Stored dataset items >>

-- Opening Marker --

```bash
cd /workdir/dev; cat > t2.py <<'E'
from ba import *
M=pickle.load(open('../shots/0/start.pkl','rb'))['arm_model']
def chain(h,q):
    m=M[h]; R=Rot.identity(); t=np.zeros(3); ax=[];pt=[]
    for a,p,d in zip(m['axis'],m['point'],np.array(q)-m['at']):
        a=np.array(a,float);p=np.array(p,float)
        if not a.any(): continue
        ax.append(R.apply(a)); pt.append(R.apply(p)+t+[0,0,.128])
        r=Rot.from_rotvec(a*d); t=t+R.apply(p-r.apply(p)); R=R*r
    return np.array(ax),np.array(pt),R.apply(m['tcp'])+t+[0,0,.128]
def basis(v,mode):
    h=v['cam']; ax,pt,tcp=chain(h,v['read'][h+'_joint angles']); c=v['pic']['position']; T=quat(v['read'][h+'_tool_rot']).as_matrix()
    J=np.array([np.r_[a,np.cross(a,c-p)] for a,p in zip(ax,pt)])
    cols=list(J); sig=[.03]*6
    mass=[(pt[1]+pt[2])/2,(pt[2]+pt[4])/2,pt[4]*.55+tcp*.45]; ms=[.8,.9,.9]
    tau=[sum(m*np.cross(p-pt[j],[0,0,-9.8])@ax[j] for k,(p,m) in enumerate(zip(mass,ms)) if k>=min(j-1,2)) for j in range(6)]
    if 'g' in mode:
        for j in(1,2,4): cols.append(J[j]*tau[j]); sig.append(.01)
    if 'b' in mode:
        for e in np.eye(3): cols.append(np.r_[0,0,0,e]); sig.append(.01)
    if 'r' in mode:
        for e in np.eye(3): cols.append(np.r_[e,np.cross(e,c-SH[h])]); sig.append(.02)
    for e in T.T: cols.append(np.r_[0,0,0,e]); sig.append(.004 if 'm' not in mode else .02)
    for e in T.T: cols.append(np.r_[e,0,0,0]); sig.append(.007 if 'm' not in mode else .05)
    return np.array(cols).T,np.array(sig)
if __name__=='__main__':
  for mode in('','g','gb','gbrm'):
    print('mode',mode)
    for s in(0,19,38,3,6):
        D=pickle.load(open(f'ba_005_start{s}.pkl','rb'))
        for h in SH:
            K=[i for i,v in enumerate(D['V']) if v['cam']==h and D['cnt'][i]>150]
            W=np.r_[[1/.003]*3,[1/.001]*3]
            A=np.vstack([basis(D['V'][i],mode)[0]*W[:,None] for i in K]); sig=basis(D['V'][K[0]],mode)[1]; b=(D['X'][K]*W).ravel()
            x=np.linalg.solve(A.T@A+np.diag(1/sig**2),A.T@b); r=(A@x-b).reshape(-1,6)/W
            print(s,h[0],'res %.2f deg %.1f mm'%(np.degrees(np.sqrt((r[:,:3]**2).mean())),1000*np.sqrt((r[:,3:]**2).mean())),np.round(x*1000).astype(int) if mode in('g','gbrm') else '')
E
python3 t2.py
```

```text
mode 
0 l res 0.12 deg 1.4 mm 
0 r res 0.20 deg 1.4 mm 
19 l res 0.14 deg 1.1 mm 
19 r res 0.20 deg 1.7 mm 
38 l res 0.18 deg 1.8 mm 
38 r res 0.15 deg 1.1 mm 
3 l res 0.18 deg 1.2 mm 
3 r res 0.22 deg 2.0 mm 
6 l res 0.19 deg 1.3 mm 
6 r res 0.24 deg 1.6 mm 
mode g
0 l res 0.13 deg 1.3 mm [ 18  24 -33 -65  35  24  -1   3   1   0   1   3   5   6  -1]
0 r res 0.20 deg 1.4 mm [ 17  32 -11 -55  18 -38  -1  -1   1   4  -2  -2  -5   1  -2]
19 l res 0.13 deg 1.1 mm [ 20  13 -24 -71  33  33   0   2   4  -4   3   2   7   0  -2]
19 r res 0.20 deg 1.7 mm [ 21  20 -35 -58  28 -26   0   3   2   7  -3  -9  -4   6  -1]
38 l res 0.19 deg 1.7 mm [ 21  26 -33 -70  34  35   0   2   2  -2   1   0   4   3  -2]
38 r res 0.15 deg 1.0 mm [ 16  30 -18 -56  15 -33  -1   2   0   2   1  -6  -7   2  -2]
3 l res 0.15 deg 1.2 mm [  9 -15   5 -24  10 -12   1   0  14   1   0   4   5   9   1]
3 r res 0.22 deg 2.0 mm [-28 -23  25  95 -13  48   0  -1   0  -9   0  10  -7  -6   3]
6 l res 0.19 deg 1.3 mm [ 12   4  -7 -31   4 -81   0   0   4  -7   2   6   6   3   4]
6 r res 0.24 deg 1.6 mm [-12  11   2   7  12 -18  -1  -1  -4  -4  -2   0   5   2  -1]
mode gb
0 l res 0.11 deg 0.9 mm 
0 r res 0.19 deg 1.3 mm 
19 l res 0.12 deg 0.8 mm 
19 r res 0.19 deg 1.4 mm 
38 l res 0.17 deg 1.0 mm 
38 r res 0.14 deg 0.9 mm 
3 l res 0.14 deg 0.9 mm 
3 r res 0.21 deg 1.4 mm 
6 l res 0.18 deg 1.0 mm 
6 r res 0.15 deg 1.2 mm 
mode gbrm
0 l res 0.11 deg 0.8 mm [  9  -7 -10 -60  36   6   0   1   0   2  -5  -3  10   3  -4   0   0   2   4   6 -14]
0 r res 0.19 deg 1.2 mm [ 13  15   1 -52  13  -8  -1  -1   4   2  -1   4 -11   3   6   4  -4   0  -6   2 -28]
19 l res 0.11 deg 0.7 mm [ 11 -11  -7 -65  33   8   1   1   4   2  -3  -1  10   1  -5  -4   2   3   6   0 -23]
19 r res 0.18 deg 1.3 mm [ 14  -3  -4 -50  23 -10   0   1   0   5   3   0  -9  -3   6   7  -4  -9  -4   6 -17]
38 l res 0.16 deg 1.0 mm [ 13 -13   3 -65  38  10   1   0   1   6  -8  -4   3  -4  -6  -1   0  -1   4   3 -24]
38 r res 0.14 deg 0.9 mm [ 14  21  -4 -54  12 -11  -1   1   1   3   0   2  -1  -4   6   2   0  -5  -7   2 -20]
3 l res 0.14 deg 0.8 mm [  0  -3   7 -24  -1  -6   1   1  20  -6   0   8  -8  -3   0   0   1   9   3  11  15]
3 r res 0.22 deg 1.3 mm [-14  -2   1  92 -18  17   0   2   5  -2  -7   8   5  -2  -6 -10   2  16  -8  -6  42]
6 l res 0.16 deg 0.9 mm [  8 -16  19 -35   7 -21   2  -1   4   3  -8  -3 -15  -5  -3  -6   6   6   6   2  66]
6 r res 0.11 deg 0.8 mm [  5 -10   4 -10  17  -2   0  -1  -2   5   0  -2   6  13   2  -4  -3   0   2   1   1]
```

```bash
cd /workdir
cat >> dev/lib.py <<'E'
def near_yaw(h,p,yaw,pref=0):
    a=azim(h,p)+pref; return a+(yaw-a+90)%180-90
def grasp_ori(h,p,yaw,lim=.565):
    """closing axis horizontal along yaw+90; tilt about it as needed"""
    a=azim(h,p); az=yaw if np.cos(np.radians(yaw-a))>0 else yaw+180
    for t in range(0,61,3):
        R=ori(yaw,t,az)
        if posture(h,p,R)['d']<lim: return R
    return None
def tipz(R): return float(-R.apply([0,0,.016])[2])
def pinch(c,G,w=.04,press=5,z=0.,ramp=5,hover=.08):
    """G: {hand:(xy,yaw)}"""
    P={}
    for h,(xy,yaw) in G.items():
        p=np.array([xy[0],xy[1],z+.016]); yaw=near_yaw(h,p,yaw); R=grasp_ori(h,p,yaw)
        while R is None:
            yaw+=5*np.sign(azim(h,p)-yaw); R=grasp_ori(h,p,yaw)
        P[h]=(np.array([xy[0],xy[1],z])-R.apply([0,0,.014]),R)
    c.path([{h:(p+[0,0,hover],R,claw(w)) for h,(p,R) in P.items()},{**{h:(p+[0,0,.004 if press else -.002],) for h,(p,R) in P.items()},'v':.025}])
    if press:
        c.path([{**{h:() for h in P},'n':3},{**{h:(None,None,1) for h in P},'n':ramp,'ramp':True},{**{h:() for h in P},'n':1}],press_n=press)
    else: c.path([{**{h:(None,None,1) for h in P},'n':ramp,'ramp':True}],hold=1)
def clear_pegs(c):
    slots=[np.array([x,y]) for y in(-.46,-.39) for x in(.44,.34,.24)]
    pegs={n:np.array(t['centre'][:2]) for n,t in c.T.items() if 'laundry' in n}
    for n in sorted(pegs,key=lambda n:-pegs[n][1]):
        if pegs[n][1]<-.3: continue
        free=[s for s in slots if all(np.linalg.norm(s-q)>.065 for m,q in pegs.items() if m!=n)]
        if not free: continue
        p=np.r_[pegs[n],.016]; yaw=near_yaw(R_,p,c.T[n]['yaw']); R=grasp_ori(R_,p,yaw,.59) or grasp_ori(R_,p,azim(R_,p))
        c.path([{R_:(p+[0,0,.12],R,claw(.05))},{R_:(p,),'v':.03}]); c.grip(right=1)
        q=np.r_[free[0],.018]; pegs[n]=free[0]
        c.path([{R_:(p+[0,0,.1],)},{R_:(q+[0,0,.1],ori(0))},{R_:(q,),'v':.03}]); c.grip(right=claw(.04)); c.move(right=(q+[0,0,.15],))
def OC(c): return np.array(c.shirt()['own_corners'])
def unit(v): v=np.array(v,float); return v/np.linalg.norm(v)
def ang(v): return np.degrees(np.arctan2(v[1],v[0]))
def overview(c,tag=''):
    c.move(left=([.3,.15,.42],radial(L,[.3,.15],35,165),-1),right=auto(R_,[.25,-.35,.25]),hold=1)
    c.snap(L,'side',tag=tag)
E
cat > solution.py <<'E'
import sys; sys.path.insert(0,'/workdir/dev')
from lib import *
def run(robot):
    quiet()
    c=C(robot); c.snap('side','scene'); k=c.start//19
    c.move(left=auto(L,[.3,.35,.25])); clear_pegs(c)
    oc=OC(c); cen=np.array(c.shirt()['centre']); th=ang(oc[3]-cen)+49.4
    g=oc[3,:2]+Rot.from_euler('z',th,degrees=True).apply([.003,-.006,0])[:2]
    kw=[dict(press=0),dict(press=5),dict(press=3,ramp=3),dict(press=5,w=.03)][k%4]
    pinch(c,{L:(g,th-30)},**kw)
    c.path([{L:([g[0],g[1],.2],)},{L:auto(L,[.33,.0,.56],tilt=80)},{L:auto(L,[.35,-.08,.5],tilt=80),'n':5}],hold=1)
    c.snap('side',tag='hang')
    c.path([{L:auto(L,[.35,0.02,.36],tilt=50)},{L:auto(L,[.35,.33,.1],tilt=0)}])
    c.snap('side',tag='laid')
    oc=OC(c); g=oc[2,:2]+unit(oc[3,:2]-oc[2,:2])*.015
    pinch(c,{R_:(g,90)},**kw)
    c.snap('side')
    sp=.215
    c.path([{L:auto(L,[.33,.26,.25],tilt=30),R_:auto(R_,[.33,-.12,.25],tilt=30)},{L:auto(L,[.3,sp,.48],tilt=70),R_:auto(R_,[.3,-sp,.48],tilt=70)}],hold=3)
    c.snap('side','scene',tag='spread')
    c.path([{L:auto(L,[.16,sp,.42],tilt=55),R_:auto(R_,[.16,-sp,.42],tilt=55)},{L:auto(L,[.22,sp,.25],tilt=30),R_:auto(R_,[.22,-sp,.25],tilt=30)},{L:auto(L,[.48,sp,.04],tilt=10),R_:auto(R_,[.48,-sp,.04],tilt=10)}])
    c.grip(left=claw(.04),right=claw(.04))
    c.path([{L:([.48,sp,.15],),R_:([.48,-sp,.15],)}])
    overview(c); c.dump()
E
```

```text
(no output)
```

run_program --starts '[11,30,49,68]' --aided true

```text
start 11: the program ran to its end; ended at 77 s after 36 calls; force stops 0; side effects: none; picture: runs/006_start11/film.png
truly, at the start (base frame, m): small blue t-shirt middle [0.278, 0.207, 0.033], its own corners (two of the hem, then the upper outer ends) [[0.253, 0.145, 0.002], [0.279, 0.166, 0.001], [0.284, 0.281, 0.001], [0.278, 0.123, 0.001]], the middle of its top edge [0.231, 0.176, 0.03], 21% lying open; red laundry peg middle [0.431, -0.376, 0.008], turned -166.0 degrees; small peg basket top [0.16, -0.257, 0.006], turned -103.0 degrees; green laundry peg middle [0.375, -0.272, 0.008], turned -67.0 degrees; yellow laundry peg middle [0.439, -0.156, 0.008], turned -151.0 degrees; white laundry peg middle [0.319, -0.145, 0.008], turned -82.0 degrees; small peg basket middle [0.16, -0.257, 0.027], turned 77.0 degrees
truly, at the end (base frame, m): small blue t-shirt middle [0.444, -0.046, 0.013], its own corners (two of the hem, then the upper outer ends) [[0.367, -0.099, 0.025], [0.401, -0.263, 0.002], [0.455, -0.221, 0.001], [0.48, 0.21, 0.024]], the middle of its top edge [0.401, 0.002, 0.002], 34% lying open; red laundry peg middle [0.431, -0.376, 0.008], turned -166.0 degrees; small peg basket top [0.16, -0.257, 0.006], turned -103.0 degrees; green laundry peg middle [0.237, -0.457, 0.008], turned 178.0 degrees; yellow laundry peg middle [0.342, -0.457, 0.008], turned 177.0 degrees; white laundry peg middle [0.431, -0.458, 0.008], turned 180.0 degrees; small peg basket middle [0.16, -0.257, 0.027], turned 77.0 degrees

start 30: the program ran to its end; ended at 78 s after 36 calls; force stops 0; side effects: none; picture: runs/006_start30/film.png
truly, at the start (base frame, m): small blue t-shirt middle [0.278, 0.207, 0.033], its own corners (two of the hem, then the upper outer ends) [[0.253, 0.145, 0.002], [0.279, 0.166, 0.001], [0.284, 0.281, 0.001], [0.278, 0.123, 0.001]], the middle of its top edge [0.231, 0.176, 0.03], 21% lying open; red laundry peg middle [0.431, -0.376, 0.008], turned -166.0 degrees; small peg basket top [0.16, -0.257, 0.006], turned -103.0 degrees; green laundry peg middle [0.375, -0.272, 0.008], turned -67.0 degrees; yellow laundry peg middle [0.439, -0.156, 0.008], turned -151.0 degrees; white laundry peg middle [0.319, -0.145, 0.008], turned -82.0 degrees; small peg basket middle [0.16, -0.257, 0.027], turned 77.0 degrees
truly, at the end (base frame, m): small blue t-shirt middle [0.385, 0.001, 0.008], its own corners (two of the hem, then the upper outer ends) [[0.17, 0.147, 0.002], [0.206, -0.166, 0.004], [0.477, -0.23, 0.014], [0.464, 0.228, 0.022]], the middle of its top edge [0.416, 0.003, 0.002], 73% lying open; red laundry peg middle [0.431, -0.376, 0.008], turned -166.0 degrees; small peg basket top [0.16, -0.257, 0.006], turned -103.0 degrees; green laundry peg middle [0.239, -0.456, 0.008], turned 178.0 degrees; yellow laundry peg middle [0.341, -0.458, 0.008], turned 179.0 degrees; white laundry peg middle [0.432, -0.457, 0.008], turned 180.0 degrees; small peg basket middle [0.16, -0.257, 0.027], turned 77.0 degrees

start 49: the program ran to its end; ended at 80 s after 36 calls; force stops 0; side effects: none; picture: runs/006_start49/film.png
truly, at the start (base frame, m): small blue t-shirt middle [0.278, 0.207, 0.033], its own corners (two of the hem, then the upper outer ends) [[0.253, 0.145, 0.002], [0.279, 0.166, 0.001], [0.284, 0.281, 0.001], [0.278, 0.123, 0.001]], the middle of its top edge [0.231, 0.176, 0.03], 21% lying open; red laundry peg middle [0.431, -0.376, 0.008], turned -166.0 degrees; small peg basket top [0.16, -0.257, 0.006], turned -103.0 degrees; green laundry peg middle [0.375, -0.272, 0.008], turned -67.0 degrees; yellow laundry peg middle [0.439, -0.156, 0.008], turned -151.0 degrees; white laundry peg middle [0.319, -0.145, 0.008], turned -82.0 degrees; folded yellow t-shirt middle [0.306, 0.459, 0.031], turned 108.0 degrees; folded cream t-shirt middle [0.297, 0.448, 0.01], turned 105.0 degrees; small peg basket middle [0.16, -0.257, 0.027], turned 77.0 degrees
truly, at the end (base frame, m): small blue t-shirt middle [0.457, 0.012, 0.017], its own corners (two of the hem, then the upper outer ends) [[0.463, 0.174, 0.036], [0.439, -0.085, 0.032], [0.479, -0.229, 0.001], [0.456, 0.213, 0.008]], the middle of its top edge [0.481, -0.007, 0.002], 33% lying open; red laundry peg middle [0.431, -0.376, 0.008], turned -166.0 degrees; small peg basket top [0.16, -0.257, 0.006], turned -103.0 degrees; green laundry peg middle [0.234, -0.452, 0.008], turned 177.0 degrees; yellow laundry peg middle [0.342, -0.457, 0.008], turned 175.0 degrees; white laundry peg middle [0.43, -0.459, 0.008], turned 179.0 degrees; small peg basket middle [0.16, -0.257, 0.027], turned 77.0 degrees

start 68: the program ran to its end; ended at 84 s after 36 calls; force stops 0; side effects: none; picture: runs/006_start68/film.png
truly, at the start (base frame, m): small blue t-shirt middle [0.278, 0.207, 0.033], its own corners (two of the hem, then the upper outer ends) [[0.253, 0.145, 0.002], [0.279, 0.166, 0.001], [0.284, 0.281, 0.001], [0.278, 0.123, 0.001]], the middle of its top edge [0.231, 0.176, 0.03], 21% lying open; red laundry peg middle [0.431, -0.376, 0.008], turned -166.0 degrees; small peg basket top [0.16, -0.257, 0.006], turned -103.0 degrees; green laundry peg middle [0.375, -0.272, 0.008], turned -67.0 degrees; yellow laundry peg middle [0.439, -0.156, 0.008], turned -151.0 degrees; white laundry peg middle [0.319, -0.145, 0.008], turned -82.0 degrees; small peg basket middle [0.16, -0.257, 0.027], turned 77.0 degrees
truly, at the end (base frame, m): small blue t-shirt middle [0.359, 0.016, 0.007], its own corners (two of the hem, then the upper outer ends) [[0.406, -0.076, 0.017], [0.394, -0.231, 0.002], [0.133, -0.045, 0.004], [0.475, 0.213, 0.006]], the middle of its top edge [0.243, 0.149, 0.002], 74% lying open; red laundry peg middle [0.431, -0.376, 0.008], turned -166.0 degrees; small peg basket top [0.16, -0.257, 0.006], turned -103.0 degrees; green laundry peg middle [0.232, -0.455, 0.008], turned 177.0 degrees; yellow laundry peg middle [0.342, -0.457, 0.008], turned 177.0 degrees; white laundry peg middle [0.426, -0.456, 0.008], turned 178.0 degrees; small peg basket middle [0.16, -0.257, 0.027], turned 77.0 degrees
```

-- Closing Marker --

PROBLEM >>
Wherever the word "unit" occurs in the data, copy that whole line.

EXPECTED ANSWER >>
def unit(v): v=np.array(v,float); return v/np.linalg.norm(v)
    oc=OC(c); g=oc[2,:2]+unit(oc[3,:2]-oc[2,:2])*.015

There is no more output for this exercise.